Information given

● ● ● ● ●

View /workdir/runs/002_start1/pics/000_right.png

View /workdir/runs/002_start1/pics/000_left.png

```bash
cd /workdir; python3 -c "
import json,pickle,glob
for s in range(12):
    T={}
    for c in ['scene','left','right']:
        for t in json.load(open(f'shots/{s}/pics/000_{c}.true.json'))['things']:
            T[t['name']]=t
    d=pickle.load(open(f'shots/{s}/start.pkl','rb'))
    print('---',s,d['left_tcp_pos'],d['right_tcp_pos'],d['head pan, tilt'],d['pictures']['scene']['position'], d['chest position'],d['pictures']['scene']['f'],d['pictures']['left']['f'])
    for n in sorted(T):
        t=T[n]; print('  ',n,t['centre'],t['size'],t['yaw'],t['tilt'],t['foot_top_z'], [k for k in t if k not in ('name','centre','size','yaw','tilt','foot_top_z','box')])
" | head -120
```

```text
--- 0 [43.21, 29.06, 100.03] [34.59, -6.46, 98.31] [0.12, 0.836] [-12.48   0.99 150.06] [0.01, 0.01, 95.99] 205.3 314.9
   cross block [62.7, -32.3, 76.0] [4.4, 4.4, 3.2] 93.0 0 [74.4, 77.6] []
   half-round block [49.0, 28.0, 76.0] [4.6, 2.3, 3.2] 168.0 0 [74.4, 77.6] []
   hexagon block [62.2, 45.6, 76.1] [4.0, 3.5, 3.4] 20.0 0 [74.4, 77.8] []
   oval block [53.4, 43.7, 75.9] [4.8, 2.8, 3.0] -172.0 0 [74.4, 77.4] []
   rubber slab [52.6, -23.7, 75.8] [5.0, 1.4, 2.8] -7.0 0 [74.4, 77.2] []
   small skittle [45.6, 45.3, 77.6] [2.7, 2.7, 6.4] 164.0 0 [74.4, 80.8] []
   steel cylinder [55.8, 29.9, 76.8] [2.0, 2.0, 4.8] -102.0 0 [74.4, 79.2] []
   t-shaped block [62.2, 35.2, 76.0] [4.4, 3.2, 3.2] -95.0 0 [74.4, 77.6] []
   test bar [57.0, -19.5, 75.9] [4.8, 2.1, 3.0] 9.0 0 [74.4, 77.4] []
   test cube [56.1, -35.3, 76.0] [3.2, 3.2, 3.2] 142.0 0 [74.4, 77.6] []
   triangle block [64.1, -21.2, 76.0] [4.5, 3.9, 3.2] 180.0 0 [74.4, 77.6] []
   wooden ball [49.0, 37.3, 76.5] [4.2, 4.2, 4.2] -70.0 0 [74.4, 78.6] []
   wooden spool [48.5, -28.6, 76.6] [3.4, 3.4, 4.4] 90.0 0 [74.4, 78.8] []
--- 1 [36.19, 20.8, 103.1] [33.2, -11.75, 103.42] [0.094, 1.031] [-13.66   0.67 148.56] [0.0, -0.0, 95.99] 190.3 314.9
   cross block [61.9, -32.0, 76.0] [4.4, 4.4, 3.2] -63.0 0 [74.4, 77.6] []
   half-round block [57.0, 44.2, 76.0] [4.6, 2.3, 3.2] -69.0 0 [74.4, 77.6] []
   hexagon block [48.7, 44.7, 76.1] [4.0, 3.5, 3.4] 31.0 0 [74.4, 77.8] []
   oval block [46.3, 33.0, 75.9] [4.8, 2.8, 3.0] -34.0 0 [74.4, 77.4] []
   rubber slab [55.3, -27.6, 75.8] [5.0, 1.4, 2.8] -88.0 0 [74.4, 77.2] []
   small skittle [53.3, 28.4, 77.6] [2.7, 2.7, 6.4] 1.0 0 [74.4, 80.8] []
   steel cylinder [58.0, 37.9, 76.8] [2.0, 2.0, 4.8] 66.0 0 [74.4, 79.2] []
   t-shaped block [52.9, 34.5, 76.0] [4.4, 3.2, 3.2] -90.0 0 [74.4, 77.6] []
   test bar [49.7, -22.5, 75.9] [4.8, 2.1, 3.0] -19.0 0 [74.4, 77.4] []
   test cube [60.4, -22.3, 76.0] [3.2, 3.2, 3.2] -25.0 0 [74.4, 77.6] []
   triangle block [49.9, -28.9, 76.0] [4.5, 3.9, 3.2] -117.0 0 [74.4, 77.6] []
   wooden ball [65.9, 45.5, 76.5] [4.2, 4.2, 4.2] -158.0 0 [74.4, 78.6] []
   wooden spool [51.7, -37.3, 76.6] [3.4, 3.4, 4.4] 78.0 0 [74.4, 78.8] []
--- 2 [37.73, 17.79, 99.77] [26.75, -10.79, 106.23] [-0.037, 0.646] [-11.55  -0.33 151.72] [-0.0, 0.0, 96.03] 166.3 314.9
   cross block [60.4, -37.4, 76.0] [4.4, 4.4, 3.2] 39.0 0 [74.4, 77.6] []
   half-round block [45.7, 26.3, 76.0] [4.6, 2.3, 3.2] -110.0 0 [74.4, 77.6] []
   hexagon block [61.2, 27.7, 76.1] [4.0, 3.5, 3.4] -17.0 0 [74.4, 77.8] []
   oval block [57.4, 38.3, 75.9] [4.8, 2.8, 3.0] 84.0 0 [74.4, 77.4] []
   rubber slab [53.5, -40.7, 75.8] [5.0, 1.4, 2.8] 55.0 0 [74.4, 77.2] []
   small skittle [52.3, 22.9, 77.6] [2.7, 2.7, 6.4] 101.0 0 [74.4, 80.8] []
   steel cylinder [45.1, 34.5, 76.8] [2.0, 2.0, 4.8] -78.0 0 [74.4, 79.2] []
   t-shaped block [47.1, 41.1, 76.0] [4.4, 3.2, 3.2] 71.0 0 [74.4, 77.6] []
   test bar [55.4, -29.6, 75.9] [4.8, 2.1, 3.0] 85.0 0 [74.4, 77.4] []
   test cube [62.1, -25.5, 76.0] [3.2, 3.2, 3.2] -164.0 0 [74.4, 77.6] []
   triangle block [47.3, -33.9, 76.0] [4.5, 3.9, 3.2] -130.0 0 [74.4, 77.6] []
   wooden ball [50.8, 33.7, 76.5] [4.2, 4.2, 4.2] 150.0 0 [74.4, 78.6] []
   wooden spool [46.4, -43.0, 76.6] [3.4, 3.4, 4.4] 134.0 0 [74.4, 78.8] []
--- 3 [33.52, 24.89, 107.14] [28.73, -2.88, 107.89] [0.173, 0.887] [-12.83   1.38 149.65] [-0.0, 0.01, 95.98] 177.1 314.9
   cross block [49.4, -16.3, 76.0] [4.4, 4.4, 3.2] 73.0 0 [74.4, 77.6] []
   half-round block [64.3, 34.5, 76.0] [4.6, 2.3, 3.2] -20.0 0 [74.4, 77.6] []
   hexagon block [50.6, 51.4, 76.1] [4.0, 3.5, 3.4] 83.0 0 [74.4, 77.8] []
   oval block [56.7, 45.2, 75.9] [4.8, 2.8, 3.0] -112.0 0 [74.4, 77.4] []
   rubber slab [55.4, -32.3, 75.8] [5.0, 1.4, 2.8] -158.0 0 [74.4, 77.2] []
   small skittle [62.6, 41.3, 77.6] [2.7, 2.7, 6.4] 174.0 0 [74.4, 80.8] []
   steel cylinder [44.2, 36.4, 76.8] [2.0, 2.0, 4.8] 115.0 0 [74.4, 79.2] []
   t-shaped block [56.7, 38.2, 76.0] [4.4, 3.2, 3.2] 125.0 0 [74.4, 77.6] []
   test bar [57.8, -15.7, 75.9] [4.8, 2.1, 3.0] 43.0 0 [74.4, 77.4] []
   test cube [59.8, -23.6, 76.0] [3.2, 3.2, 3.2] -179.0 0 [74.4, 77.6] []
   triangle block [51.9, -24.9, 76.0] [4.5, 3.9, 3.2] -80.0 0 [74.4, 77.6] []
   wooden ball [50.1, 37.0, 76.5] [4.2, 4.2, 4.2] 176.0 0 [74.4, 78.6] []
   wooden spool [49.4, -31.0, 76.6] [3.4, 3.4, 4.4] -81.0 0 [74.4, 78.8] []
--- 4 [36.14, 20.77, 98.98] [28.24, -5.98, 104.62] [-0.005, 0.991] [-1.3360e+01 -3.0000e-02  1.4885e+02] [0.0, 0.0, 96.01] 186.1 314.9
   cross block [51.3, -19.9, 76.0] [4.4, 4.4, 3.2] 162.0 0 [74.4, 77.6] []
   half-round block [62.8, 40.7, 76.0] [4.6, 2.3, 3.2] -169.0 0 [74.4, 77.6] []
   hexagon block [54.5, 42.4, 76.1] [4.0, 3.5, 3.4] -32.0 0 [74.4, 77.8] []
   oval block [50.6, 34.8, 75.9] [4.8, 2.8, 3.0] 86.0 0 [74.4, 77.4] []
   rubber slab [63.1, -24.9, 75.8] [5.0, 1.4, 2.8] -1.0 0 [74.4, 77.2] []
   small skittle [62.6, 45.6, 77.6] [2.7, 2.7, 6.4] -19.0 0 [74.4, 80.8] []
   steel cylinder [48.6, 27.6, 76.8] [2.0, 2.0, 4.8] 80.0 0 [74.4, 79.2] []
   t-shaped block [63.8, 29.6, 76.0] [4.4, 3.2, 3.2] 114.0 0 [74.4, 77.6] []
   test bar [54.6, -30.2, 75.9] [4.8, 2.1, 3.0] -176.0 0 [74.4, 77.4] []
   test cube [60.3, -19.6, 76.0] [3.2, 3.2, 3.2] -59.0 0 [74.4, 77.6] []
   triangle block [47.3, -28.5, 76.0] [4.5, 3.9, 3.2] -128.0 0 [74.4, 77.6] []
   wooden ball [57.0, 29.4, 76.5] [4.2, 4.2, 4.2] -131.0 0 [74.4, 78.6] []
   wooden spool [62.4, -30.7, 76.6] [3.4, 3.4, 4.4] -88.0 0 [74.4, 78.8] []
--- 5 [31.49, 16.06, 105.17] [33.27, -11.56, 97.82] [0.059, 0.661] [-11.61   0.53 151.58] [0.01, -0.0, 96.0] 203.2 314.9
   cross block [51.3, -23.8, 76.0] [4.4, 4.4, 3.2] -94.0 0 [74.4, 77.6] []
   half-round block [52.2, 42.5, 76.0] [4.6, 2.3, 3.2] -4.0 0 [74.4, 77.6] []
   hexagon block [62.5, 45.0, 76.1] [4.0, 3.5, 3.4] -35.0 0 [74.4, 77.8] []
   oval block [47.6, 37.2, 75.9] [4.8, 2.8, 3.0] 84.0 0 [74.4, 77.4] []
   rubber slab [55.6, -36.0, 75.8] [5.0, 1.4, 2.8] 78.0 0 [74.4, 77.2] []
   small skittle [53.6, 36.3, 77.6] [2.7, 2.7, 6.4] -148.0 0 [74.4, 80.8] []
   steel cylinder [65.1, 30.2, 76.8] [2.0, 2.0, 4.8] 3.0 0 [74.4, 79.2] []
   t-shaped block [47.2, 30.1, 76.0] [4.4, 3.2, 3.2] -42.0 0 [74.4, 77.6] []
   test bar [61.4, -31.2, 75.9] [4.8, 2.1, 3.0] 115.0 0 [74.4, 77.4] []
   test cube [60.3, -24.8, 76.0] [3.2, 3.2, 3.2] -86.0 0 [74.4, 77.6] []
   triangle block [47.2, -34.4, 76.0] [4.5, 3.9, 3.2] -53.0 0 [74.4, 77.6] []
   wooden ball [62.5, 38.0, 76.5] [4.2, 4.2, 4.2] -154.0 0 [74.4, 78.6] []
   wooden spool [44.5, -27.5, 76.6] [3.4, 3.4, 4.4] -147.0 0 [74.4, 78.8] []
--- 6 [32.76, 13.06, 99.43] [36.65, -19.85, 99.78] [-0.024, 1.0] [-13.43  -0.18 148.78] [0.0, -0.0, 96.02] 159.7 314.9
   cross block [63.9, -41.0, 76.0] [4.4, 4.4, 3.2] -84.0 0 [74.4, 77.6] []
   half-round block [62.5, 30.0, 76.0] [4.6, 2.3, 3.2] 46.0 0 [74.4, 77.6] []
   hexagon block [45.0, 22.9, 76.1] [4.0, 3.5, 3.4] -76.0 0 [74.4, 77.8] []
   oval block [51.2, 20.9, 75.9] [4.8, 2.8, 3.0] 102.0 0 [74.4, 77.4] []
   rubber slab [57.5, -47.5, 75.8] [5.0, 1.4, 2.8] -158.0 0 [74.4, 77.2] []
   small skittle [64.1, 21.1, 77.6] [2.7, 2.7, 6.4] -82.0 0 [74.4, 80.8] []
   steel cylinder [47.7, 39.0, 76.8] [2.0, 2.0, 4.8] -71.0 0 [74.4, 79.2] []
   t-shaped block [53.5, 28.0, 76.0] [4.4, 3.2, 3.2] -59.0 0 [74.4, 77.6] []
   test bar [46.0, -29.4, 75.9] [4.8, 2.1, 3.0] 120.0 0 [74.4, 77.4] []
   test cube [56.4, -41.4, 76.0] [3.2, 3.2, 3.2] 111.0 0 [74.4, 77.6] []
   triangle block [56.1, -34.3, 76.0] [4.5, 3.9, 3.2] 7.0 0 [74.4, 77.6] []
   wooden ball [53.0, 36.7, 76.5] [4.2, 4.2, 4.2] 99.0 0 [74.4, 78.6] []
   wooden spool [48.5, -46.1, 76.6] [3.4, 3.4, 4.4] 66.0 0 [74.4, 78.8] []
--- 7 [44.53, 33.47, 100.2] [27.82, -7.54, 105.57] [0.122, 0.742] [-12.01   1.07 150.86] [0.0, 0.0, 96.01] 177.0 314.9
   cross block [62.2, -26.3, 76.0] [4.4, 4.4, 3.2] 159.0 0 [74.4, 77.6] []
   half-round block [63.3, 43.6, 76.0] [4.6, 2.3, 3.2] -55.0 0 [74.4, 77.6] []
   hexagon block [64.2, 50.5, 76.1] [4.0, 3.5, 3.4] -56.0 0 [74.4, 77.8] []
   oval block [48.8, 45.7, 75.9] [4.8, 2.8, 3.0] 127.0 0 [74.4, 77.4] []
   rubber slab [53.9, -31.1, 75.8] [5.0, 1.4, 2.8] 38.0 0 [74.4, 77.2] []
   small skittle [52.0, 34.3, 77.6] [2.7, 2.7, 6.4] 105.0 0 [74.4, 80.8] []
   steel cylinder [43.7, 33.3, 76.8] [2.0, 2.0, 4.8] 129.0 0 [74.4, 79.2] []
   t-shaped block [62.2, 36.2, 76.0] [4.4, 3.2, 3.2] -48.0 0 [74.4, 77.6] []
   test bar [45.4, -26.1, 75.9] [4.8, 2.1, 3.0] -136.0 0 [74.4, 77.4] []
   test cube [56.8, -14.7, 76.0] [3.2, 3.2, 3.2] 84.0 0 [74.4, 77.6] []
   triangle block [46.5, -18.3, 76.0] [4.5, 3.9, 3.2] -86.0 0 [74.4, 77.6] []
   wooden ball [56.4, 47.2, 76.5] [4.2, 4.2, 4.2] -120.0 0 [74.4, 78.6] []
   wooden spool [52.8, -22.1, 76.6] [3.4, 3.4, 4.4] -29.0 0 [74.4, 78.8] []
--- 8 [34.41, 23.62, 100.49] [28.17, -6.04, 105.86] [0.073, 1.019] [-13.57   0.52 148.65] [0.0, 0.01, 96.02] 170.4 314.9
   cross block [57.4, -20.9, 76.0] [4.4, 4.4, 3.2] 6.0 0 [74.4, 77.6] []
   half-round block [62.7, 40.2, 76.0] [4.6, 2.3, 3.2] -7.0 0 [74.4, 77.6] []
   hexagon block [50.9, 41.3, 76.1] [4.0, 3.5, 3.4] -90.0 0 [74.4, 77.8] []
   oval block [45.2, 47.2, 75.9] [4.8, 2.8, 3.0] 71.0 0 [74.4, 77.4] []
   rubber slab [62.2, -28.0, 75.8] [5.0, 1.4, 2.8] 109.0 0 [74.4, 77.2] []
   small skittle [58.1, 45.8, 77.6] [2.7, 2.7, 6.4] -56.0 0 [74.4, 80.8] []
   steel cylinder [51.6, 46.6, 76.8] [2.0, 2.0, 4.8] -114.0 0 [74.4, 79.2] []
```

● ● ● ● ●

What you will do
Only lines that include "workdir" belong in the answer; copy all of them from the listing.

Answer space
View /workdir/runs/002_start1/pics/000_right.png
View /workdir/runs/002_start1/pics/000_left.png
cd /workdir; python3 -c "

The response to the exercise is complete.